No large clinical trials have investigated optimal drug therapy in patients with hypertensive emergencies. The choice of pharmacologic agent should be individualized based on drug properties, patient comorbidities, and the end-organ(s) involved.
Selected pharmacologic agents: Sodium nitroprusside (SNP) is a short-acting, potent arterial and venous dilator that has been used extensively in the treatment of hypertensive emergencies. Despite its familiarity, there are several important limitations to its use. SNP can increase intracranial pressure (ICP), worsen myocardial ischemia through coronary steal, and is associated with cyanide and/or thiocyanate toxicity. Although used broadly across many types of hypertensive emergencies, SNP should be considered a first-line agent in acute left ventricular (LV) failure and, when combined with beta-blockers, in acute aortic dissection.
Labetalol is an alpha-1 and nonselective beta-blocker that reduces systemic vascular resistance while preserving cerebral, renal, and coronary blood flow. It is considered a first-line agent in most hypertensive emergencies, with the exception of acute LV failure.
Esmolol is a short-acting, selective beta-blocker that decreases heart rate, myocardial contractility, and cardiac output.
Nicardipine is a second-generation dihydropyridine calcium channel blocker. Although it has a longer duration of action, excess hypotension has not been seen in clinical trials comparing it with SNP.4 Nicardipine is used safely in such hypertensive emergencies as hypertensive encephalopathy, cerebral vascular accidents, and postoperatively.
Fenoldopam creates vasodilation by acting on peripheral dopamine type 1 receptors. It improves creatinine clearance and urine output, and is most useful in acute kidney injury.5 It is a well-tolerated and highly effective agent for use in most hypertensive crises, although is expensive and has limited hard outcome data.
Nitroglycerin is a potent venodilator that is used as an adjunct to other anti-hypertensives in the treatment of acute coronary syndromes and acute pulmonary edema.
Immediate-release nifedipine and clonidine are not recommended; they are long-acting and poorly titratable, with unpredictable hypotensive effects.
Hydralazine may be used in LV failure and in pregnancy.
Specific emergencies: Aortic dissection is the most rapidly fatal complication of severe HTN. Untreated, approximately 80% of patients with acute type-A dissections die within two weeks.6 In this specific setting, SBP should be decreased as rapidly as possible to <110 mm Hg in order to halt propagation of the dissection prior to surgery. Therapy should aim to reduce the shear stress on the aortic wall by decreasing both BP and heart rate. This can be accomplished with a combination of esmolol and SNP. Nicardipine and fenoldopam are effective alternatives to SNP. Labetalol is a good single-agent option, provided adequate heart rate suppression is achieved.
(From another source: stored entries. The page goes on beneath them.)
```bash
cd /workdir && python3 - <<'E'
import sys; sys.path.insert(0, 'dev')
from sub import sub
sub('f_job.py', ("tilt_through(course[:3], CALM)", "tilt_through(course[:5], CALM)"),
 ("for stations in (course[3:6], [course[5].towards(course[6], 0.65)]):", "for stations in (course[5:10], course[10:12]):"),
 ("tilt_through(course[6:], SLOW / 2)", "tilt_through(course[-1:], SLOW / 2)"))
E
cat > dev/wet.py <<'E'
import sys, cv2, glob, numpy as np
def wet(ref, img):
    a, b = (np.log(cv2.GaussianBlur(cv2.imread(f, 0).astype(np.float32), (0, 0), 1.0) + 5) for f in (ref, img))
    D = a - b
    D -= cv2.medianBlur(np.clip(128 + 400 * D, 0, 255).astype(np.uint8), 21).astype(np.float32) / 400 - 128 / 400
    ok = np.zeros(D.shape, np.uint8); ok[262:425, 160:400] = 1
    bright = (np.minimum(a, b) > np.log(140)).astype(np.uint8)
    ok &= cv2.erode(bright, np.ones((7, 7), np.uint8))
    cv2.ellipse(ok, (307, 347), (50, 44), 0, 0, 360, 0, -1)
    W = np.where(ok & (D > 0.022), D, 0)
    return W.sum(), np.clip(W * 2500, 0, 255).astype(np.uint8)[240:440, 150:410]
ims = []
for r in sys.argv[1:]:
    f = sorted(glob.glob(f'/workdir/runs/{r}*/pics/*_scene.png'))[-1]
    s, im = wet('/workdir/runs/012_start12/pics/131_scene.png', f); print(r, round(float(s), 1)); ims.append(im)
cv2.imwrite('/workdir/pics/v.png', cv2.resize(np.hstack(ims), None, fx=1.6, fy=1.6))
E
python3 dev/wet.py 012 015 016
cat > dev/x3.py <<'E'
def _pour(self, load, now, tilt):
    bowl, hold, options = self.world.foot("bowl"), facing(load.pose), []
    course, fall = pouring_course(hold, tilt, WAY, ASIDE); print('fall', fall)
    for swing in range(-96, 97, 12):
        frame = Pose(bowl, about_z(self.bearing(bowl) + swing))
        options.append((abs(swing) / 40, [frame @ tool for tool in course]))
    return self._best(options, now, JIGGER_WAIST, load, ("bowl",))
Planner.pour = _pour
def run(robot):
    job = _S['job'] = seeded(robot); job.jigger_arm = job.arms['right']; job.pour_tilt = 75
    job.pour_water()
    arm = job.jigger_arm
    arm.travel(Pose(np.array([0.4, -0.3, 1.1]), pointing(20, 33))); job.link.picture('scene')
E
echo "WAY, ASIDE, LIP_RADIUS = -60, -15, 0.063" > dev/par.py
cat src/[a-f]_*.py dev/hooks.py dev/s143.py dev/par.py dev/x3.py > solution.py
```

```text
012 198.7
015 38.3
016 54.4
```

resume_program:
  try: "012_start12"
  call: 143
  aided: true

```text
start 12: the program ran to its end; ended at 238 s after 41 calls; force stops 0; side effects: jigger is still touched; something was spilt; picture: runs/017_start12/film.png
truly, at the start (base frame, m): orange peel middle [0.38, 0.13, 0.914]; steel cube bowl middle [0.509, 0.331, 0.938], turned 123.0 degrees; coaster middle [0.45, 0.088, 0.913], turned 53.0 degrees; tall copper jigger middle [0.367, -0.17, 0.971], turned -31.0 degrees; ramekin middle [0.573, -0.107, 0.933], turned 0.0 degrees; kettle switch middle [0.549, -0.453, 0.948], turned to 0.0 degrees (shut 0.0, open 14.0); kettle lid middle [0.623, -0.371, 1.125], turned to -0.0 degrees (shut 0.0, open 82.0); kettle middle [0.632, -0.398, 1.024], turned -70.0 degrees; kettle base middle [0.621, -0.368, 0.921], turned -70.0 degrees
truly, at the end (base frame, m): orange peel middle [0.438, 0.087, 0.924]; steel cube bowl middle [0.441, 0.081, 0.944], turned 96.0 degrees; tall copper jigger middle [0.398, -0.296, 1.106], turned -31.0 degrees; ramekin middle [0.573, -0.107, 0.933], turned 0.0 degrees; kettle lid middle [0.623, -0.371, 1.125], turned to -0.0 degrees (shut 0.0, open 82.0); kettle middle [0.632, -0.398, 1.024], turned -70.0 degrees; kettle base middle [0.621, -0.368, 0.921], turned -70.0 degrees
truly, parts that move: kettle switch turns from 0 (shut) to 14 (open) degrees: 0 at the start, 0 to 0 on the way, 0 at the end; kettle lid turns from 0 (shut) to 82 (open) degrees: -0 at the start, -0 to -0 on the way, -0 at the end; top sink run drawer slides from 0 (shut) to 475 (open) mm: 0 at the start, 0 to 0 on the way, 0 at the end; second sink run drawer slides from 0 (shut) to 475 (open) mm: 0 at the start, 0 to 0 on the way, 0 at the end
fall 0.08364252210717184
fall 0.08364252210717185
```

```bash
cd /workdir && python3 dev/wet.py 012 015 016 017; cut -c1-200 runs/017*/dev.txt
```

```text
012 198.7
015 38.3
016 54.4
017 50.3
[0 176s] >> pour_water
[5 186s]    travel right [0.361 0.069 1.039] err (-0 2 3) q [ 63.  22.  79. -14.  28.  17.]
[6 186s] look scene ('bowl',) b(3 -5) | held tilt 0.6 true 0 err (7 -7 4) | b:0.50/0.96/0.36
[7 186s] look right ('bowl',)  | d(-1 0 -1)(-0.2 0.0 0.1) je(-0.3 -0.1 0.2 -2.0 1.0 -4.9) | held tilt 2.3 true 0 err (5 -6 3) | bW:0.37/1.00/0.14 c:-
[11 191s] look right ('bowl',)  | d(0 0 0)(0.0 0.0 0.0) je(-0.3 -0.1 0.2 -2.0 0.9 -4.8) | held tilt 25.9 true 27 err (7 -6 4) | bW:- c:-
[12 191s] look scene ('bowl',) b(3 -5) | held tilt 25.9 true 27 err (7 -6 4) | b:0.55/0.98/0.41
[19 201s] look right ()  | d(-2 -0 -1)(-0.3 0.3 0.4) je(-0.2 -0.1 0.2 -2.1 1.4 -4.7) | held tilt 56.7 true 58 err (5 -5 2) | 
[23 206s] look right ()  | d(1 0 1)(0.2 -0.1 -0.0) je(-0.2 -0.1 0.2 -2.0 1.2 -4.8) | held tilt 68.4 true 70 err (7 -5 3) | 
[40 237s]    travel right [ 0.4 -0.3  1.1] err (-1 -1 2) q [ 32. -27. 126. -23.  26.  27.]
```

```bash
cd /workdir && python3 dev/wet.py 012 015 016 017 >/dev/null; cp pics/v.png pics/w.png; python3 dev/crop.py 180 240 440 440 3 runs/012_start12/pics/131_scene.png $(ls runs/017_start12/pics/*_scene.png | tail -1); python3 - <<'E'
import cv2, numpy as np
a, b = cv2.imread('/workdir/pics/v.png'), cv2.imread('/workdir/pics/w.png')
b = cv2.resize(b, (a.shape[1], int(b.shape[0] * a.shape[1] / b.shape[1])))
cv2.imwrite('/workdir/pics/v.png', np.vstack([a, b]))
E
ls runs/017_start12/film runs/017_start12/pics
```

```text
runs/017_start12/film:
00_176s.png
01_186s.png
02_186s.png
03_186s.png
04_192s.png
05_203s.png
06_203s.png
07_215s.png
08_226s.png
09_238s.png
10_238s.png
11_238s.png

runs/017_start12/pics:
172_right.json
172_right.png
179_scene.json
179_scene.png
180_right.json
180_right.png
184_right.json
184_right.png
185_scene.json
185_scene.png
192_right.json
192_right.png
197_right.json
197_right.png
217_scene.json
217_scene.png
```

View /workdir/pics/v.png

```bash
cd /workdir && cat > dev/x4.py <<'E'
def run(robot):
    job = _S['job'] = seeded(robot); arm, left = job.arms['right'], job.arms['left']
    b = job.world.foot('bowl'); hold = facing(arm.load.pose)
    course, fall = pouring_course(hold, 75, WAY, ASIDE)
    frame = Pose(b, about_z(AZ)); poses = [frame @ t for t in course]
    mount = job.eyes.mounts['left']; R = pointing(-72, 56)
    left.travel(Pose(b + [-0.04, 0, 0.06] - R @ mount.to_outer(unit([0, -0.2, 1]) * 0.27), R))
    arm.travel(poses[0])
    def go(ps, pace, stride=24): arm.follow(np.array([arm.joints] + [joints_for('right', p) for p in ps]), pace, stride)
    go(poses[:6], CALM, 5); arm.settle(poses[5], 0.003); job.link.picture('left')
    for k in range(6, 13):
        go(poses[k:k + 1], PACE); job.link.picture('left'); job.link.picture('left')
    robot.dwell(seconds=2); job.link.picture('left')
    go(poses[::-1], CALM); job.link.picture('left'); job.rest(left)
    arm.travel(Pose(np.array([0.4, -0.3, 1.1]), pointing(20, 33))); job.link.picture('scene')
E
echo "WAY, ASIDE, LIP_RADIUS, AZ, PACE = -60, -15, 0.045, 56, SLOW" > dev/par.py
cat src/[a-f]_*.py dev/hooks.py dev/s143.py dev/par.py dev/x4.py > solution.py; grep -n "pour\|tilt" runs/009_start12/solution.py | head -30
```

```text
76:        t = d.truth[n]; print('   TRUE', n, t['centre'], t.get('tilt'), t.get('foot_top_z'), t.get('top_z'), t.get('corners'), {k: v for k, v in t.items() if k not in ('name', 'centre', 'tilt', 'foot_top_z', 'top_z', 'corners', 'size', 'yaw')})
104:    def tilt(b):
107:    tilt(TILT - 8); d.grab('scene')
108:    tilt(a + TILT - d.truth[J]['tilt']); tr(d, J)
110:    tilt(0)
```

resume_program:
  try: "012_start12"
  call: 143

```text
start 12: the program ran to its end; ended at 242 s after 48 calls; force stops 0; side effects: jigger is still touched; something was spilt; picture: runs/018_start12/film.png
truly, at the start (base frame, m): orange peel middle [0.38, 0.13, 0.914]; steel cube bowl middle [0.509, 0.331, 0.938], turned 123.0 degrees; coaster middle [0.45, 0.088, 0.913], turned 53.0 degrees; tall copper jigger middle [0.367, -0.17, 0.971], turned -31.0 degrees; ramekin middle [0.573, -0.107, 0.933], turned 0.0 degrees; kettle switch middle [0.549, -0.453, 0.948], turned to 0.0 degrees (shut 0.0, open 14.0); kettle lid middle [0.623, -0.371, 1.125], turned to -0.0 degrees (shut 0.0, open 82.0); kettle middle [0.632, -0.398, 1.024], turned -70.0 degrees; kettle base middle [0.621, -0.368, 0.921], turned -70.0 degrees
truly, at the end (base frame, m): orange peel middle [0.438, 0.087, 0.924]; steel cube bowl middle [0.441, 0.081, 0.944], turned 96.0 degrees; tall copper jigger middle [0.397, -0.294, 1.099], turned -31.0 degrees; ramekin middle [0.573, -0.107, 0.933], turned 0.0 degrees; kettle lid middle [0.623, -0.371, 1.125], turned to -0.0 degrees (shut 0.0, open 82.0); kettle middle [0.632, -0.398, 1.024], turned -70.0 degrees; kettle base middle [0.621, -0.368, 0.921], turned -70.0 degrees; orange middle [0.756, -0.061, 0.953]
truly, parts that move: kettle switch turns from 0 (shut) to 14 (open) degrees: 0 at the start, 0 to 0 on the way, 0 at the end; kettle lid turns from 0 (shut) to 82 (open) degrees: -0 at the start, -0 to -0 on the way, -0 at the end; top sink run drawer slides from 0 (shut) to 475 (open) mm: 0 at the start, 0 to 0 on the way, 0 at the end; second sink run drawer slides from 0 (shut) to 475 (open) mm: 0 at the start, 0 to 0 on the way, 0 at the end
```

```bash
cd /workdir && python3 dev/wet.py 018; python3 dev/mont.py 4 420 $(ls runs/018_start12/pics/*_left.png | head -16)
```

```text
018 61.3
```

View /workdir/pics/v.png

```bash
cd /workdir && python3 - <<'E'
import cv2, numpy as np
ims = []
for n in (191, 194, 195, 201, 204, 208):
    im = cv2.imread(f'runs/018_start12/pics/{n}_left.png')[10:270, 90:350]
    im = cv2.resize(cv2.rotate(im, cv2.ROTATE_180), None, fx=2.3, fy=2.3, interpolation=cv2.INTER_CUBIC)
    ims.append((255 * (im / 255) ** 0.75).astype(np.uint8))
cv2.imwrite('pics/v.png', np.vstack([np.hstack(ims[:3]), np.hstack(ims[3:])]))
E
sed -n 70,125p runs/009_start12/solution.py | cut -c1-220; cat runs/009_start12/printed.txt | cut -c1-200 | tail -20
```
LV failure and acute pulmonary edema are associated with high systemic vascular resistance and activation of the Renin Angiotensin Aldosterone (RAAS) system. First-line therapy should consist of arterial vasodilators (e.g., SNP, nicardipine, fenoldopam) in combination with a loop diuretic. Nitroglycerin can be used as an adjunct to reduce LV preload.
In hypertensive encephalopathy, blood pressure exceeds the cerebral autoregulatory threshold, leading to breakthrough vasodilation and the development of cerebral edema. Characteristic symptoms include the insidious onset of headache, nausea, vomiting, and nonlocalizing neurologic signs (e.g., lethargy, confusion, seizures). It is important to exclude stroke, as treatment strategies differ. SNP is used widely in the treatment of hypertensive encephalopathy; it may increase ICP and should be used with caution. Nicardipine and labetalol are effective alternatives with favorable cerebral hemodynamic profiles.
Malignant HTN is characterized by neuroretinopathy: cotton wool spots, flame hemorrhages, and papilledema. Encephalopathy and other evidence of end-organ dysfunction might not be present, although renal disease is common. Preferred drugs are SNP and labetalol, although fenoldopam has been used successfully.